Lvov Railroad
L’vov Railroad
organized in 1939 and combined with the Kovel’ Railroad and with the Chernovtsy branch of the Kishinev Railroad in 1953. The railroad has operated within its present sector since May 15, 1953. Its central office is in L’vov. Construction of the railroad began in 1855.
The railroad runs through L’vov, Rovno, Volyn’, Ternopol’, Ivano-Frankovsk, through the Transcarpathian Oblast and Chernovtsy Oblast, through part of Zhitomir Oblast in the Ukrainian SSR, through Brest Oblast in the Byelorussian SSR, and through the Moldavian SSR. The L’vov Railroad connects with the Byelorussian Railroad in the north at Verbka and Luninets; with the Southwest Railroad at Olevsk, Zdolbunov, Lanovtsy, Podvolochisk, Gusiatin, and Kel’mentsy; and with the Odessa-Kishinev Railroad at Oknitsa. In the west it connects with the Polish railroads at lagodin, Rava-Russkaia, Mostiska, Nizhankovitsy, and Starzhava; with the Czechoslovak railroads at Uzhgorod and Chop; with the Hungarian railroads at Chop and Batevo; and with the Rumanian railroads at D’iakovo, Berlebash, and Vadul-Siret. In 1972 the railroad had 4,583.2 km of operational track, or 3.4 percent of the total railroad network of the USSR. The railroad has through connections with other European socialist countries and with several capitalist countries.
Most of the railroad network was built during the prerevolutionary period.

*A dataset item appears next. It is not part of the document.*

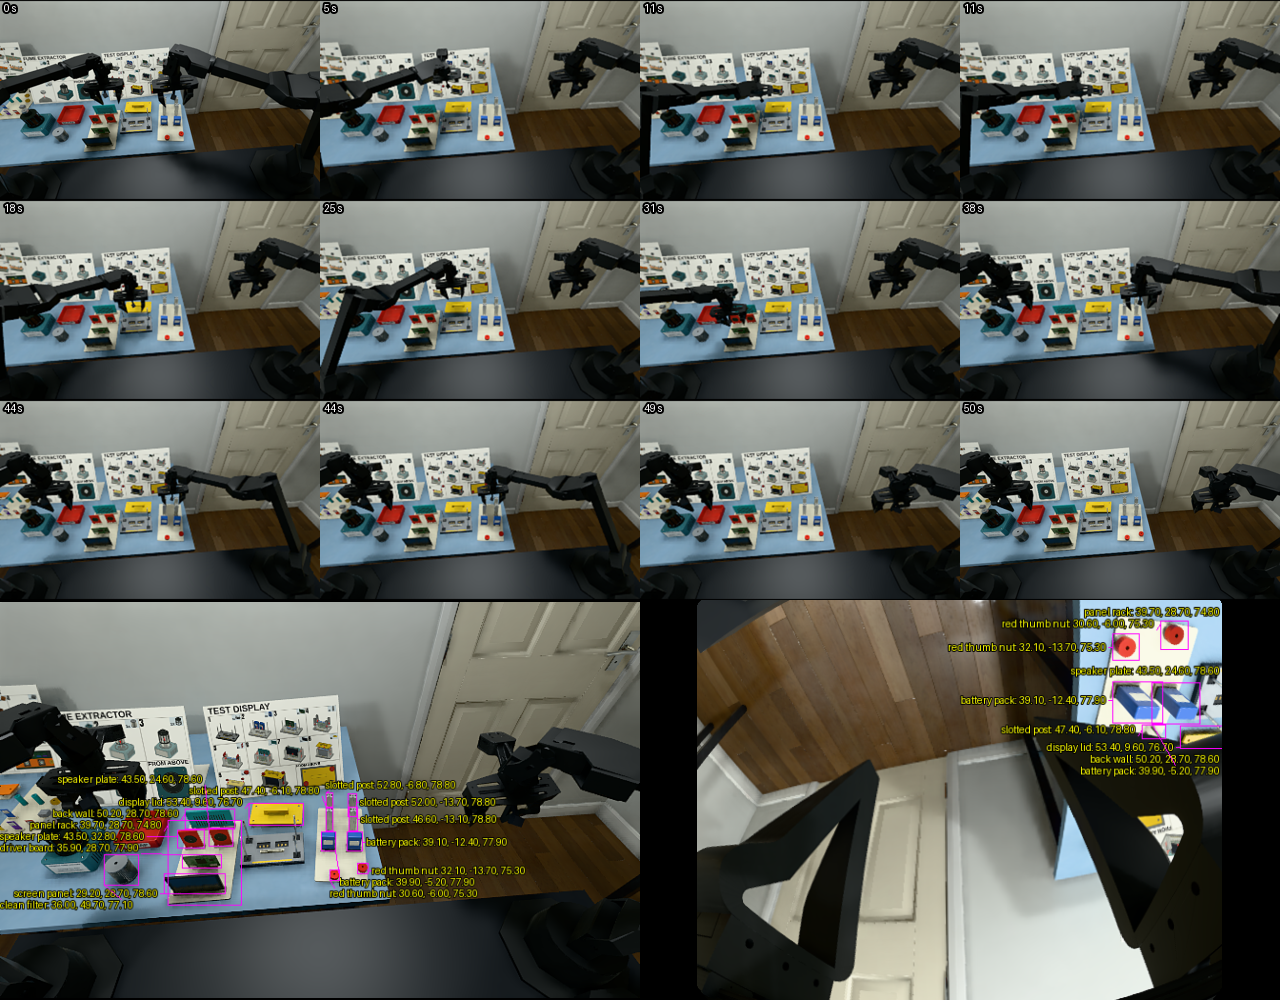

The equipment was not uniform, and railroad junctions and tracks were poorly developed. The growth of domestic freight transport and foreign trade after the Great Patriotic War (1941-45) necessitated overall reconstruction of the railroad. Heavy rails and crushed-stone ballast were laid, new types of locomotives and automation were introduced, important stretches were electrified, and junctions were developed.
The railroad serves important industrial regions, with coal mines, oil fields, plants producing machinery, lathes, and chemical products, power generating stations, oil refineries, logging and woodworking areas, and building material deposits. It also serves farm regions producing grain and beets and centers of animal husbandry. In 1972 the railroad transported 45,853,000,000 ton-kilometers of freight, or 1.7 percent of the freight carried by the USSR’s entire railroad network. Transit freight accounts for 50 percent of the total; import freight, 16 percent; export freight, 15 percent; and local traffic, 19 percent. The greatest proportion of the transit freight is made up of ore, coal, ferrous metals, oil and petroleum products, machinery, and grain. Import freight consists chiefly of coal, metals, construction materials, petroleum products, and products of the light and food industries. Export freight includes grain, beets, lumber, chemical products, and machinery. Local freight traffic is made up mainly of construction materials, lumber, and agricultural products.
Electric and diesel power accounted for 98.8 percent of all the railroad’s transport. The railroad handles 1.6 percent of the USSR’s total railroad passenger traffic, transporting 77 million passengers annually, including 63 million suburban commuters. The railroad was awarded the Order of the Red Banner of Labor in 1973.